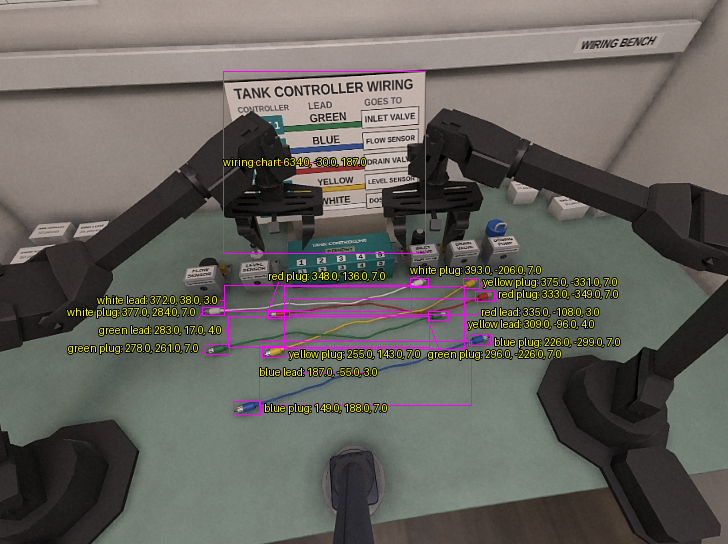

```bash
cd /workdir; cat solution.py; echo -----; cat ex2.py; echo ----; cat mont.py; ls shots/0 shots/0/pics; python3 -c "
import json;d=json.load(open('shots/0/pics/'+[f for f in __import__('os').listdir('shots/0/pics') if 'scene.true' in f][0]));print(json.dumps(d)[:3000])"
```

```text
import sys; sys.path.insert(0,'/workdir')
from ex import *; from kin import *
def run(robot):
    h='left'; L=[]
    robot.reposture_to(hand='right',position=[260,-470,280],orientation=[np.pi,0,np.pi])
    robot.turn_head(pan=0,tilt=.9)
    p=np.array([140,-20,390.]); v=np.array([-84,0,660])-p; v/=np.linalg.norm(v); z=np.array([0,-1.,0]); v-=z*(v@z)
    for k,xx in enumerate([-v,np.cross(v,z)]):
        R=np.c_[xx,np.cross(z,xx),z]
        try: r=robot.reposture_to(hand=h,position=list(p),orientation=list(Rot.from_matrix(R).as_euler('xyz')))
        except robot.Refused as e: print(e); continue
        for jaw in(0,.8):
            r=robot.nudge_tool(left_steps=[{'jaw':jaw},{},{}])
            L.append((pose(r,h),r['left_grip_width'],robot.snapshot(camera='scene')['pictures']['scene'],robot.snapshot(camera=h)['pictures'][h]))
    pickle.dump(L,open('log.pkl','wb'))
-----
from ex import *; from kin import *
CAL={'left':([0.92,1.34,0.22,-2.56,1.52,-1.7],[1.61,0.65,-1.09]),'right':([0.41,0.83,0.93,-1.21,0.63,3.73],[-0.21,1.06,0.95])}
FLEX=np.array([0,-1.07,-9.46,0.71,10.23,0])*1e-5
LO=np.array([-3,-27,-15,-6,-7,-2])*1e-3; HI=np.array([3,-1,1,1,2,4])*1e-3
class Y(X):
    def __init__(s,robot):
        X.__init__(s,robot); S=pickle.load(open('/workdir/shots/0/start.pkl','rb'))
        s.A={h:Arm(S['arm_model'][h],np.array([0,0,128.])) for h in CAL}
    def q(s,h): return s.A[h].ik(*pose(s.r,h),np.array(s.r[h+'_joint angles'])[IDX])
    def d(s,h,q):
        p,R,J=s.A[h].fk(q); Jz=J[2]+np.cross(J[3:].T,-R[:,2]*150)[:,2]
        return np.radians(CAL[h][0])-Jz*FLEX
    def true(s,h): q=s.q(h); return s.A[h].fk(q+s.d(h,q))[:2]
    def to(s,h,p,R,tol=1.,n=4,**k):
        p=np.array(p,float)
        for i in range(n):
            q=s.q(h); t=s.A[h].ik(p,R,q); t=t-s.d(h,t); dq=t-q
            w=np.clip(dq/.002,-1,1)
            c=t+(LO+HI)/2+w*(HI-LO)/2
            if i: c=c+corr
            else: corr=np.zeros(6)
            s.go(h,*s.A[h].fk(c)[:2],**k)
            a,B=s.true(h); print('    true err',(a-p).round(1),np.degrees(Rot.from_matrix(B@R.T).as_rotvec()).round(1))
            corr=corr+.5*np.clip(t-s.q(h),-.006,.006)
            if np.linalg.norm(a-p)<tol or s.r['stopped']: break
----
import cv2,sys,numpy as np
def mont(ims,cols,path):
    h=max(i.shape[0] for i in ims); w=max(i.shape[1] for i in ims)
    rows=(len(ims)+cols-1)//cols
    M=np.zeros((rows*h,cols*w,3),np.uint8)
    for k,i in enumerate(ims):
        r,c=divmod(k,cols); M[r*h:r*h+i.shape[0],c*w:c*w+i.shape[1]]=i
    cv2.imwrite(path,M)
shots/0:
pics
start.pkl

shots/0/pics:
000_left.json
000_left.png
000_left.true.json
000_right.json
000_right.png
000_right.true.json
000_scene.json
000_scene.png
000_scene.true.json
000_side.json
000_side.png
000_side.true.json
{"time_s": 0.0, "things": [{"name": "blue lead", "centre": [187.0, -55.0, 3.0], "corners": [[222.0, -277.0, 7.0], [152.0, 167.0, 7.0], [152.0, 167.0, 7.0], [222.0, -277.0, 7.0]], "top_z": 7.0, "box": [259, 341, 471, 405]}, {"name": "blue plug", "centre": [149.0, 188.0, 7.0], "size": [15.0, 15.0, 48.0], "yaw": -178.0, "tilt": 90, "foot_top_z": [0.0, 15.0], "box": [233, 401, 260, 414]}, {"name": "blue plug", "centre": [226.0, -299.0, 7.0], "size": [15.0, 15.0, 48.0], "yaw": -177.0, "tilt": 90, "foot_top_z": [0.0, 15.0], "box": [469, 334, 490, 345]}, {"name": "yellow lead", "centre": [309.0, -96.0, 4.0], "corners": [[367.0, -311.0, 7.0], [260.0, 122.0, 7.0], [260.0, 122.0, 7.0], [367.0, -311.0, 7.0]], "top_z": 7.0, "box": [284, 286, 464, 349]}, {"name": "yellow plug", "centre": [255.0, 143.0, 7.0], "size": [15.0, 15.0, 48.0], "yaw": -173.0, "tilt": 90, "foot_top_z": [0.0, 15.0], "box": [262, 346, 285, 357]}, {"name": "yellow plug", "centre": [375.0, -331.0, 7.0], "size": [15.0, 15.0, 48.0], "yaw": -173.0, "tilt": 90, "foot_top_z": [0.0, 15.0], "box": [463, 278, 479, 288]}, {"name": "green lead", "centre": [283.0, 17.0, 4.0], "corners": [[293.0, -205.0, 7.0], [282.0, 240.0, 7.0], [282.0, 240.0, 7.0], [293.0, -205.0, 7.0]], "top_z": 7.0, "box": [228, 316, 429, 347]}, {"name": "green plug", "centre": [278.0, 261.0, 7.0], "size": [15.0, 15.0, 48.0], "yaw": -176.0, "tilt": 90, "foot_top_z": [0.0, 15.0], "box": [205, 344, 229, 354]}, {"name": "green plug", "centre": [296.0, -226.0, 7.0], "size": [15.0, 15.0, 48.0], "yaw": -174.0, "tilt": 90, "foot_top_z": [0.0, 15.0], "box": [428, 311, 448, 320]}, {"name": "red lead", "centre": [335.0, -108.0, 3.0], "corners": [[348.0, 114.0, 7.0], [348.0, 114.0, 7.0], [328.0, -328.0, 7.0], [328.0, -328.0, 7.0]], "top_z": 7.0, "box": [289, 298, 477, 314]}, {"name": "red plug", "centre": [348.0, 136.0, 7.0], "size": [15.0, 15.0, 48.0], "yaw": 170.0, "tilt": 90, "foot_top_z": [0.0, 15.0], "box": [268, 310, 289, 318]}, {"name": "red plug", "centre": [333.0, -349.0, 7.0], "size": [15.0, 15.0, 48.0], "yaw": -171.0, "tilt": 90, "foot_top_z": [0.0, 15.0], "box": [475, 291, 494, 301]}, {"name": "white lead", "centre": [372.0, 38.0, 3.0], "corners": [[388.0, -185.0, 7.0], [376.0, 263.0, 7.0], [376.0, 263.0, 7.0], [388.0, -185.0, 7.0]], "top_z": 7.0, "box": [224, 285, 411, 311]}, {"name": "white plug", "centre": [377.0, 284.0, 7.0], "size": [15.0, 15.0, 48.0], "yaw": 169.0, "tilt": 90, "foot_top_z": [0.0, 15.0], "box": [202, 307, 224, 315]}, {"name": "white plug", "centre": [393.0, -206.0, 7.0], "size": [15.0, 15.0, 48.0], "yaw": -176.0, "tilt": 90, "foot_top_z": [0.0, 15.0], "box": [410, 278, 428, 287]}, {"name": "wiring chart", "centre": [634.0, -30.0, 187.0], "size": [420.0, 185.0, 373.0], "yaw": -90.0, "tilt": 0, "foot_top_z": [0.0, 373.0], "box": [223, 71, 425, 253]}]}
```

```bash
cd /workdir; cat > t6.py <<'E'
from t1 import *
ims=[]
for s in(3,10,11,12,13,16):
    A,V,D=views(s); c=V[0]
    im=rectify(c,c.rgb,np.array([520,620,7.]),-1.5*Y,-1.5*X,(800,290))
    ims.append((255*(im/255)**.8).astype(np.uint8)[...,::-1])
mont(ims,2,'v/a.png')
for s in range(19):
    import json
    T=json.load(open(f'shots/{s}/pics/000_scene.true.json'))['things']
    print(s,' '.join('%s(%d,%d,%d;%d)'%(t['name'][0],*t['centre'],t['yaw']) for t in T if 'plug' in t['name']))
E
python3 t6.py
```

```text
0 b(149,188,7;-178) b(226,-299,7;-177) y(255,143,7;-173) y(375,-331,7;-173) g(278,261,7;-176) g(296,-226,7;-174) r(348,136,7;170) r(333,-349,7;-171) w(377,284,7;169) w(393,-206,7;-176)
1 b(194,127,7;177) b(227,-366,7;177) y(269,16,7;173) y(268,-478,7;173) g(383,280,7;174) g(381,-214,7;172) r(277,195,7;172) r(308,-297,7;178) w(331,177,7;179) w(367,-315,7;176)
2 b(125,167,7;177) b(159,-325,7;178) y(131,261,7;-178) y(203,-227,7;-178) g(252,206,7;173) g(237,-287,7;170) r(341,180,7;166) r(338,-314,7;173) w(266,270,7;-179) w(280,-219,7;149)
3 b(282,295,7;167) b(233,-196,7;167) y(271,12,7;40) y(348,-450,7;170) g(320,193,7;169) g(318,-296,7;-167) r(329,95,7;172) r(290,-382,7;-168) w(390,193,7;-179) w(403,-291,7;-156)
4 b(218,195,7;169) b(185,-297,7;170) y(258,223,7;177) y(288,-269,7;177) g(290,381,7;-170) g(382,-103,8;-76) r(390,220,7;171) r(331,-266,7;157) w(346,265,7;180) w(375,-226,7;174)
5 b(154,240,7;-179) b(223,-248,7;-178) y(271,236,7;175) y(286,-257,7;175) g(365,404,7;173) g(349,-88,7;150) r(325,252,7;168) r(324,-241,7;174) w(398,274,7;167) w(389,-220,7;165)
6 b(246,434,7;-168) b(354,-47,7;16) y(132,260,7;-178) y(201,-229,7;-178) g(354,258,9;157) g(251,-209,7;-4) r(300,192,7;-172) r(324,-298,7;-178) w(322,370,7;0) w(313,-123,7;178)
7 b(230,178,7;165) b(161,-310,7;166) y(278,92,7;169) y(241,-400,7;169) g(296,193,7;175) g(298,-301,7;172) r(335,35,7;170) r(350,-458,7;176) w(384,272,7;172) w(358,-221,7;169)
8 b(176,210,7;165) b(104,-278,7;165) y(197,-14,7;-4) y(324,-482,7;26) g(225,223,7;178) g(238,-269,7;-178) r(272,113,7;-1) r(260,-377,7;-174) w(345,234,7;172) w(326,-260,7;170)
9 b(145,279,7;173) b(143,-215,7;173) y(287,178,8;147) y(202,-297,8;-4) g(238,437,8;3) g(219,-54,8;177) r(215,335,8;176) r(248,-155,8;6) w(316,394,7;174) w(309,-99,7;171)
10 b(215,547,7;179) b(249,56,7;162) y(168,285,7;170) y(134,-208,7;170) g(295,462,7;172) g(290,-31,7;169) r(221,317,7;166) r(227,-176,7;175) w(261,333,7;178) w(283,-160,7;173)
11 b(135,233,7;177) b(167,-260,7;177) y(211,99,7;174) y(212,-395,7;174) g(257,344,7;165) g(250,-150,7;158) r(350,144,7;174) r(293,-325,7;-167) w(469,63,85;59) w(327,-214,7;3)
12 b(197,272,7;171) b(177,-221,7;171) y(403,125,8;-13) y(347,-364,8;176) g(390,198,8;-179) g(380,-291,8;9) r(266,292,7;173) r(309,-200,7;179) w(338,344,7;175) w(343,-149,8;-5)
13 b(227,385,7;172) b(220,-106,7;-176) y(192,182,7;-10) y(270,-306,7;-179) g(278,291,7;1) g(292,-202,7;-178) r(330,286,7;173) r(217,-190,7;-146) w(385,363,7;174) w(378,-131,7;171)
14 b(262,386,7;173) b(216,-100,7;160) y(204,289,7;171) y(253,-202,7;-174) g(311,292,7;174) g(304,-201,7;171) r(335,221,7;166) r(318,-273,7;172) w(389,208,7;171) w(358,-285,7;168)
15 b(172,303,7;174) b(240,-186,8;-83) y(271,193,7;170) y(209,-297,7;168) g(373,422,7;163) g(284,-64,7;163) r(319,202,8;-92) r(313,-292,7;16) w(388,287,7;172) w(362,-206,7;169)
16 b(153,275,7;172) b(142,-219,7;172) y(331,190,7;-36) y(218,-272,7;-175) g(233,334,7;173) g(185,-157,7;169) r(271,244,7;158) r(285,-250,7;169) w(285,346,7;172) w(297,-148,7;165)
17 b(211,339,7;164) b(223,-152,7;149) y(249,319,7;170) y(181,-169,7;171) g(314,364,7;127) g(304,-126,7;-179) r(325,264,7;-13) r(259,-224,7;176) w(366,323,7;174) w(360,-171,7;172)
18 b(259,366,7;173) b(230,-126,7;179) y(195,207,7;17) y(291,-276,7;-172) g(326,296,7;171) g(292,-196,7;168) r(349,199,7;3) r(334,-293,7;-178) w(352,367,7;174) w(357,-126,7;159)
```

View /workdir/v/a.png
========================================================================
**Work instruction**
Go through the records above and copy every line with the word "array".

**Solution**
    p=np.array([140,-20,390.]); v=np.array([-84,0,660])-p; v/=np.linalg.norm(v); z=np.array([0,-1.,0]); v-=z*(v@z)
FLEX=np.array([0,-1.07,-9.46,0.71,10.23,0])*1e-5
LO=np.array([-3,-27,-15,-6,-7,-2])*1e-3; HI=np.array([3,-1,1,1,2,4])*1e-3
        s.A={h:Arm(S['arm_model'][h],np.array([0,0,128.])) for h in CAL}
    def q(s,h): return s.A[h].ik(*pose(s.r,h),np.array(s.r[h+'_joint angles'])[IDX])
        p=np.array(p,float)
    im=rectify(c,c.rgb,np.array([520,620,7.]),-1.5*Y,-1.5*X,(800,290))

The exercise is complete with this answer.